Mulheres quilombolas do Sapê do Norte fortalecem resistência e luta por território
Com foco na resistência e luta pela retomada de seus territórios ancestrais impactados pelas invasões e pela expansão do monocultivos da Suzano Papel e Celulose (ex-Aracruz Celulose e ex-Fibria) e ainda de fazendas de cana-de-açúcar, mulheres das 36 comunidades quilombolas que integram a região do Sapê do Norte, que agrega os municípios de Conceição da Barra e São Mateus, no norte do Estado, debaterão o acesso às políticas públicas e a garantia de seus direitos no segundo Encontro das Mulheres Quilombolas do Sapê do Norte, no próximo dia 15 de março.
O evento será realizado na comunidade Dilô Barbosa, em São Mateus, e, como resultado das discussões, será produzido um documento com as principais reivindicações e propostas das mulheres quilombolas, para ser encaminhado às autoridades estaduais e federais, incluindo órgãos responsáveis pela regularização fundiária e promoção de políticas para comunidades tradicionais.
O Sapê do Norte enfrenta desafios históricos relacionados à degradação ambiental e esgotamento de recursos hídricos provocados pelos eucaliptais da Suzano, que adquiriu a antiga Aracruz Celulose, acusada de grilagem de terras desde quando se instalou na região, ainda na época da ditadura militar. Além da invasão das terras tradicionais, a liderança quilombola Flávia dos Santos, da comunidade de Angelim II, em Conceição da Barra, descreve a dificuldade de acesso a programas de financiamento e reconhecimento fundiário, fatores que impactam diretamente sua segurança alimentar, modo de vida e expressões culturais.
“A retomada territorial está no centro da discussão, porque precisamos ter a gestão das nossas terras para a gente produzir nossas práticas de agricultura tradicionais e culturas alimentares, que dependem de um meio ambiente diverso e saudável”, observa.

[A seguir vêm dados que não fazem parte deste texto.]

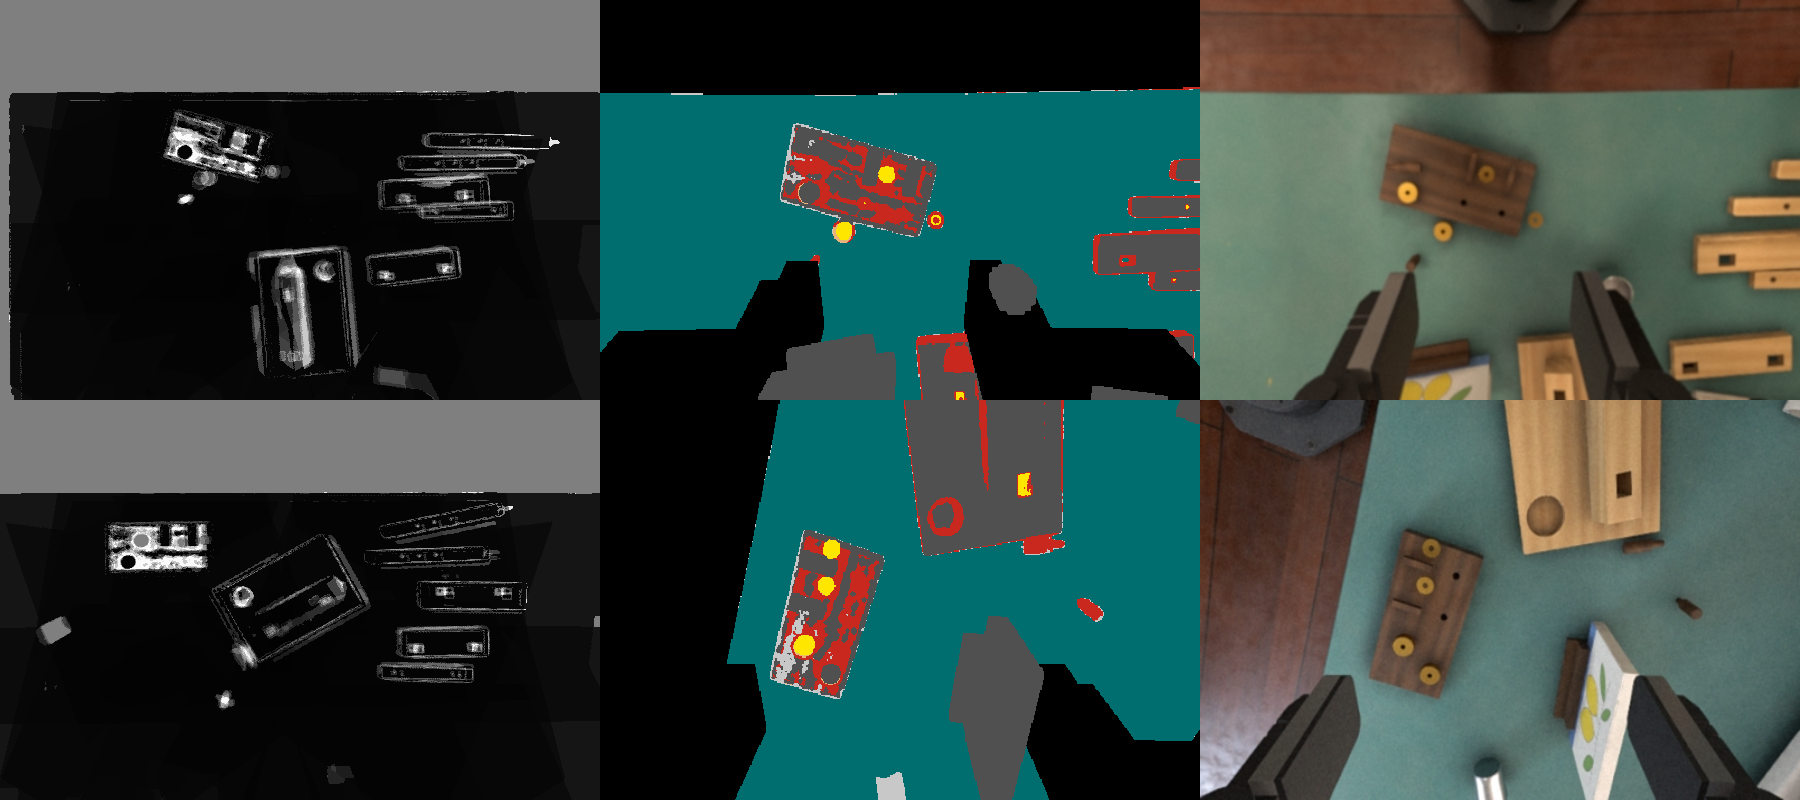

Apesar das políticas públicas voltadas à população quilombola serem anunciadas pelos governos estadual e federal, ela aponta que o acesso a essas iniciativas ainda é restrito e não tem sido acessado pela base dessas comunidades. “Você vê os programas e as propagandas, mas infelizmente, não conseguimos usufruir deles”, ressalta a liderança, que representa a Associação Quilombola de Produtores Orgânicos do Angelim II (Aquipoa).
Ela cita como exemplo a dificuldade de acesso ao Cadastro Ambiental Rural (CAR), documento essencial para a regularização fundiária, mas que tem sido um entrave para o acesso das comunidades quilombolas ao Programa Nacional de Fortalecimento da Agricultura Familiar (Pronaf). “Não conseguimos porque todo o nosso território está sobreposto pela cultura do eucalipto. A Suzano fez o CAR dela em cima do nosso território”, denuncia.
A educação quilombola também será debatida no encontro. Atualmente, não há escolas quilombolas no Sapê do Norte, a única escola quilombola do Estado está localizada em Itapemirim, no sul do Estado. “Existem algumas escolas dentro das comunidades, mas que são adaptadas à educação do campo e não à modalidade da Educação Escolar Quilombola”, explica.
Outro tema central será a avaliação da atuação dos governos estadual e federal na garantia de direitos e na preservação cultural. “O poder público é responsável pela chegada desses empreendimentos, são os órgãos públicos que autorizam sem cumprir seu papel de consultar e informar as comunidades. Quando sabemos, já foi liberado. O que nos mata é essa rede capitalista, que quer tirar o povo quilombola do seu território e apagar a sua cultura”, reflete.
A partir do encontro, as mulheres pretendem reforçar a reivindicação ao poder público da necessidade de reconhecimento e demarcação das terras tradicionais. “O capital cresce a partir da destruição ambiental, e o povo quilombola vive e alimenta-se principalmente do meio ambiente. Toda a nossa sobrevivência, todos os nossos saberes e o nosso meio de subsistência, vêm da natureza”, explica. Ela alerta que a preservação da cultura está ameaçada pela pressão do mercado sobre os modos tradicionais de produção. “As raízes de São Mateus e Conceição da Barra são quilombolas, se não tem povo preto e quilombola, não tem cultura nem produção sustentável”, assevera.
O encontro também servirá para organizar a participação das mulheres quilombolas na Marcha das Mulheres Negras, que ocorrerá em outubro, em Brasília, resultado de um processo contínuo de mobilização. “Nos últimos anos, temos realizado diversas retomadas no nosso território. Isso permite que o nosso povo continue aqui”, enfatiza.